Banks, insurance, and FMIs, payments and other firms broadly have a similar split between the different stages of deployment. Non-bank lenders have the highest percentage of ML applications (42%) that are critical to business areas with just 3% of applications in pre-deployment. At the other end of the scale, respondents from the investment and capital markets sector have the largest number of ML applications in the pilot or small share of business stage and no critical applications.

  • The number of UK financial services firms that use machine learning (ML) continues to increase. Overall, 72% of firms that responded to the survey reported using or developing ML applications. These applications are becoming increasingly widespread across more business areas.
  • This trend looks set to continue and firms expect the overall median number of ML applications to increase by 3.5 times over the next three years. The largest expected increase in absolute terms is in the insurance sector, followed by banking.

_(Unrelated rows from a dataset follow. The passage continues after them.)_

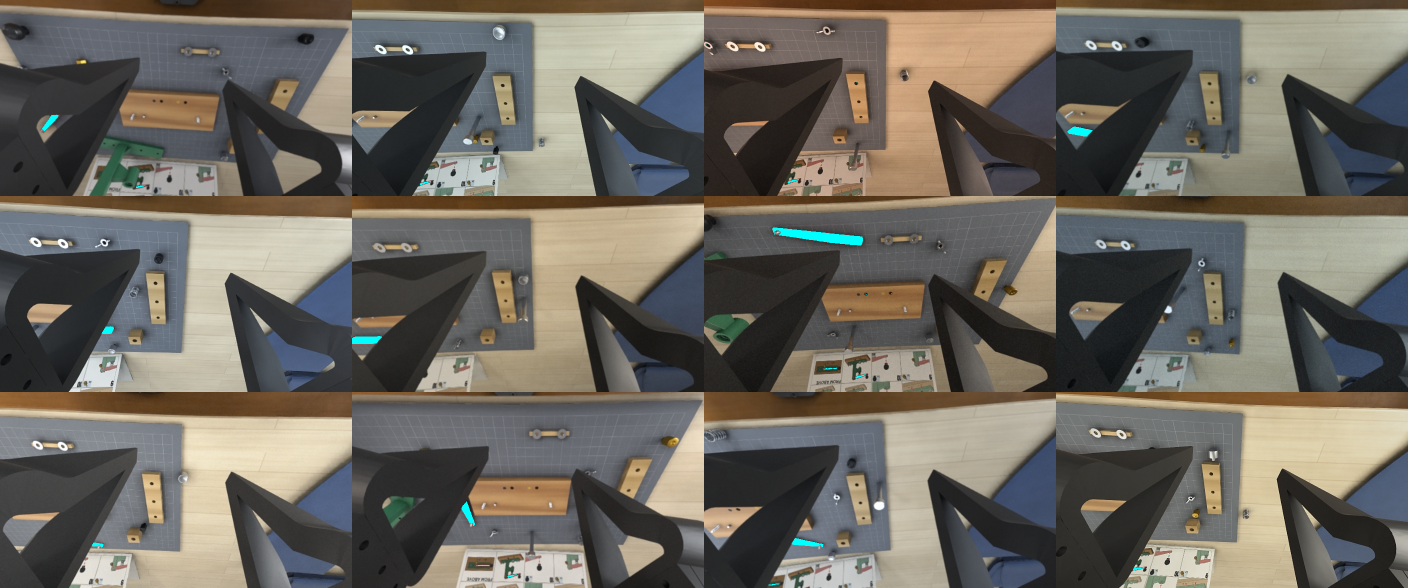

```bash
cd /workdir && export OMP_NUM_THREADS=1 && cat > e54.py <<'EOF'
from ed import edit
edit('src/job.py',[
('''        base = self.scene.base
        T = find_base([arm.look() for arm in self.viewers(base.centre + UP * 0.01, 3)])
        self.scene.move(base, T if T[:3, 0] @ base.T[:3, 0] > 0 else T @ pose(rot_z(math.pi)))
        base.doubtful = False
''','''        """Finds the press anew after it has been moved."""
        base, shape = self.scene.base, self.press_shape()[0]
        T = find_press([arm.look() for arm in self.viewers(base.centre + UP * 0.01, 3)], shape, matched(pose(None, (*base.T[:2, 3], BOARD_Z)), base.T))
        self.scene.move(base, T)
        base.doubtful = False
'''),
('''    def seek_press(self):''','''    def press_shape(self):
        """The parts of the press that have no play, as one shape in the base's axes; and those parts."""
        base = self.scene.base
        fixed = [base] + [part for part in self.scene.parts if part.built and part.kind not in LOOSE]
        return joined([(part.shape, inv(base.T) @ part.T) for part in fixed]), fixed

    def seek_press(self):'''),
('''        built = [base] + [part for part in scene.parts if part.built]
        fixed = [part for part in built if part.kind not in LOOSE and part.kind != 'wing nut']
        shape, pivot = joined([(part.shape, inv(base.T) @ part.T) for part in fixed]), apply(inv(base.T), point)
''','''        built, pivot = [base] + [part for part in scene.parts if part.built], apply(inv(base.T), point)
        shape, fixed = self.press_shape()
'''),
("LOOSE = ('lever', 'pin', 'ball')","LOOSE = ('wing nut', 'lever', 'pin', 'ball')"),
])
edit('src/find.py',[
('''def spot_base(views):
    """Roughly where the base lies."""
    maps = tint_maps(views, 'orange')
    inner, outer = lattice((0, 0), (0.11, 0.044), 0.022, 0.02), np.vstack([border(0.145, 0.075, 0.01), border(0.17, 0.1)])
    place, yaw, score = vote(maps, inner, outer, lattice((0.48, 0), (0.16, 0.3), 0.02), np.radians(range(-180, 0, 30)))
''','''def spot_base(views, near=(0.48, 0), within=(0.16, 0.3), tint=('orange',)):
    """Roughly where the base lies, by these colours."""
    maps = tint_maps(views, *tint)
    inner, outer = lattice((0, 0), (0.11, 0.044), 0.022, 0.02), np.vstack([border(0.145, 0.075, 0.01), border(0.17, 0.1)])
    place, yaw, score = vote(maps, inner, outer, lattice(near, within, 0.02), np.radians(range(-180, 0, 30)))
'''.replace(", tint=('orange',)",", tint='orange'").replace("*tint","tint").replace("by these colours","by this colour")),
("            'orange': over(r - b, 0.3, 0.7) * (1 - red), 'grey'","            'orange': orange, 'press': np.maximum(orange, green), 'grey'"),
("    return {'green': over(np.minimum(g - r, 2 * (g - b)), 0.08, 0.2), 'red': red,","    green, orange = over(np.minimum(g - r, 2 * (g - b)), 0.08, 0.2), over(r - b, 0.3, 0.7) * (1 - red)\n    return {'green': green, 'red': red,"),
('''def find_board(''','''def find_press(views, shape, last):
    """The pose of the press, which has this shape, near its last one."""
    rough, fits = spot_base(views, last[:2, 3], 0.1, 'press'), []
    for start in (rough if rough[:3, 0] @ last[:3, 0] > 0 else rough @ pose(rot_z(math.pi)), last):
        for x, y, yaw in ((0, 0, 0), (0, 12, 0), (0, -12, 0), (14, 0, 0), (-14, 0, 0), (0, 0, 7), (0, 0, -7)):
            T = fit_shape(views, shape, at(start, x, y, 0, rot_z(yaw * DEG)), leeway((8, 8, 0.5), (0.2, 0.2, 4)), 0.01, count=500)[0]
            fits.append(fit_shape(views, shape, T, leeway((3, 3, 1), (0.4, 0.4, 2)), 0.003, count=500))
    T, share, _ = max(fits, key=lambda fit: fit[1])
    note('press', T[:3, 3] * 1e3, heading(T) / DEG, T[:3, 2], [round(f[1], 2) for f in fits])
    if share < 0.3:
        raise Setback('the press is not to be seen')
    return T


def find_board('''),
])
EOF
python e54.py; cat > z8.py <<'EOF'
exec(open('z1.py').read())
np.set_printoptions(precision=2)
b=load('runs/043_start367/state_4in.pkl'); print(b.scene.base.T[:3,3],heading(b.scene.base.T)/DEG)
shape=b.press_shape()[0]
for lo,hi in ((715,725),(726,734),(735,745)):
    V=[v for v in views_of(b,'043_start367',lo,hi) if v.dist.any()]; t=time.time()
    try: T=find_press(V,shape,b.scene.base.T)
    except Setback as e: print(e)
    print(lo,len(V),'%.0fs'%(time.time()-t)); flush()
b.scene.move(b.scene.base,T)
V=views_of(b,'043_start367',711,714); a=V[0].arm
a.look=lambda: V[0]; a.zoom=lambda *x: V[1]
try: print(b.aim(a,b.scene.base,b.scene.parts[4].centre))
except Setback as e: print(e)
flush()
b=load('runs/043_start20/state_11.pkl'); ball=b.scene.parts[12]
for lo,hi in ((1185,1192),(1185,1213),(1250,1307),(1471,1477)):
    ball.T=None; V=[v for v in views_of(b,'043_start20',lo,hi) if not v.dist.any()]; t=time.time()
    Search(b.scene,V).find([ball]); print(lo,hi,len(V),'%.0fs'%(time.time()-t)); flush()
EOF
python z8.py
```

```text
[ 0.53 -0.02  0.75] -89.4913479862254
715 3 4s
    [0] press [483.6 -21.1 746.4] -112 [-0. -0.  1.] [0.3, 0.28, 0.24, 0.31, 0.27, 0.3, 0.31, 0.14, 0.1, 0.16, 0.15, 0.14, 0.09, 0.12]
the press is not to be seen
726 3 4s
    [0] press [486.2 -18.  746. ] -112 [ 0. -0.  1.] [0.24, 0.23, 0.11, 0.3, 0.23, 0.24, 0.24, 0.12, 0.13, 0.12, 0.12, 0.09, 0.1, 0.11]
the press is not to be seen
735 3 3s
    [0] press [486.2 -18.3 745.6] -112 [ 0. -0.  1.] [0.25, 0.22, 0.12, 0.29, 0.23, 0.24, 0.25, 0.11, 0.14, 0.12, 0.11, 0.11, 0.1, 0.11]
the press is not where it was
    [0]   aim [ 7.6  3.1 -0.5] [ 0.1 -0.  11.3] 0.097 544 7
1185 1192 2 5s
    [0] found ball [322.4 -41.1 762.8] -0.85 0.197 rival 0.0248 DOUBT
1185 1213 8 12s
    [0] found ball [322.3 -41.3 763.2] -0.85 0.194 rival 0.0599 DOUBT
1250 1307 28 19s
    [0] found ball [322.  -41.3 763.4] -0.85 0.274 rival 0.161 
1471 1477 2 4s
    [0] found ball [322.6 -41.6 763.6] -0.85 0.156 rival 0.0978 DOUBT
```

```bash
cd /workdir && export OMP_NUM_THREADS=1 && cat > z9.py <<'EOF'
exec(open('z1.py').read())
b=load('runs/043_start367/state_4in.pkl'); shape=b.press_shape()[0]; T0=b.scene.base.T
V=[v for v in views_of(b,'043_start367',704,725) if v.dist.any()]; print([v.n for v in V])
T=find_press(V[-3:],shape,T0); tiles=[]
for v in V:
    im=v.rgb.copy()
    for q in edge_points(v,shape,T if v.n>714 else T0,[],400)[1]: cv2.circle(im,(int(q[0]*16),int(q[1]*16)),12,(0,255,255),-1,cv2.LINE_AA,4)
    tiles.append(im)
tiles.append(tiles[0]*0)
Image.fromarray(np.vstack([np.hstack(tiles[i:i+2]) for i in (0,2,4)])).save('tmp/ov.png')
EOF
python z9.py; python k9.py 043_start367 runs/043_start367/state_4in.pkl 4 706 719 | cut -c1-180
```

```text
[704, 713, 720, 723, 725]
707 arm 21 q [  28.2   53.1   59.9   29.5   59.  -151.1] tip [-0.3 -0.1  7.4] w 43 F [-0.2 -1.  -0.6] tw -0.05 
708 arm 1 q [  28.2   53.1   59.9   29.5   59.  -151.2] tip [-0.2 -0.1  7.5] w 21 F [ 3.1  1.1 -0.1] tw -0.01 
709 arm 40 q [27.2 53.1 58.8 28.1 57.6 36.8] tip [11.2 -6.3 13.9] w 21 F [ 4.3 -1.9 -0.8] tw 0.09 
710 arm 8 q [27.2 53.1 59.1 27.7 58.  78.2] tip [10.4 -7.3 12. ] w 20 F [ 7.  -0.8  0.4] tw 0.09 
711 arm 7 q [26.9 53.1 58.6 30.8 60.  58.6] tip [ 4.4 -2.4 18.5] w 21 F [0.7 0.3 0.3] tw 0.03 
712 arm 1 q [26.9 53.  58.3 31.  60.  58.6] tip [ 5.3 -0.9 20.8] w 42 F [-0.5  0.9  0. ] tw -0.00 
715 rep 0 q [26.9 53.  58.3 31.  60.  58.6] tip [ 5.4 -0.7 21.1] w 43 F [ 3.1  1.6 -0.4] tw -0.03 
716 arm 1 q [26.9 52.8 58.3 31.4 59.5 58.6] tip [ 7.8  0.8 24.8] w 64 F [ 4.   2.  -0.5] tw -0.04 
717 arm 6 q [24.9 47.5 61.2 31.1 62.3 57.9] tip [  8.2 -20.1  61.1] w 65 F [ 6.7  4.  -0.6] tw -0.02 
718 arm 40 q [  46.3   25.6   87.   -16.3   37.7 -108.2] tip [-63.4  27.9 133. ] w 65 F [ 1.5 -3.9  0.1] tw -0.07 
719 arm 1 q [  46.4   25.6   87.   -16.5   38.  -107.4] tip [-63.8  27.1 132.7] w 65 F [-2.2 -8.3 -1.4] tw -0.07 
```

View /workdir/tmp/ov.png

  • ML applications are now more advanced and increasingly embedded in day-to-day operations. 79% of ML applications are in the latter stages of development, ie either deployed across a considerable share of business areas and/or critical to some business areas.
  • Financial services firms are thinking about ML strategically. The majority of respondents that use ML (79%) have a strategy for the development, deployment, monitoring and use of the technology.
  • Firms use existing governance frameworks to address the use of ML. 80% of respondents that use ML say their applications have data governance frameworks in place, with model risk management and operational risk frameworks also commonplace (67%).
  • Firms consider that ML presents a range of benefits. Currently the most commonly identified benefits are enhanced data and analytics capabilities, increased operational efficiency, and improved detection of fraud and money laundering.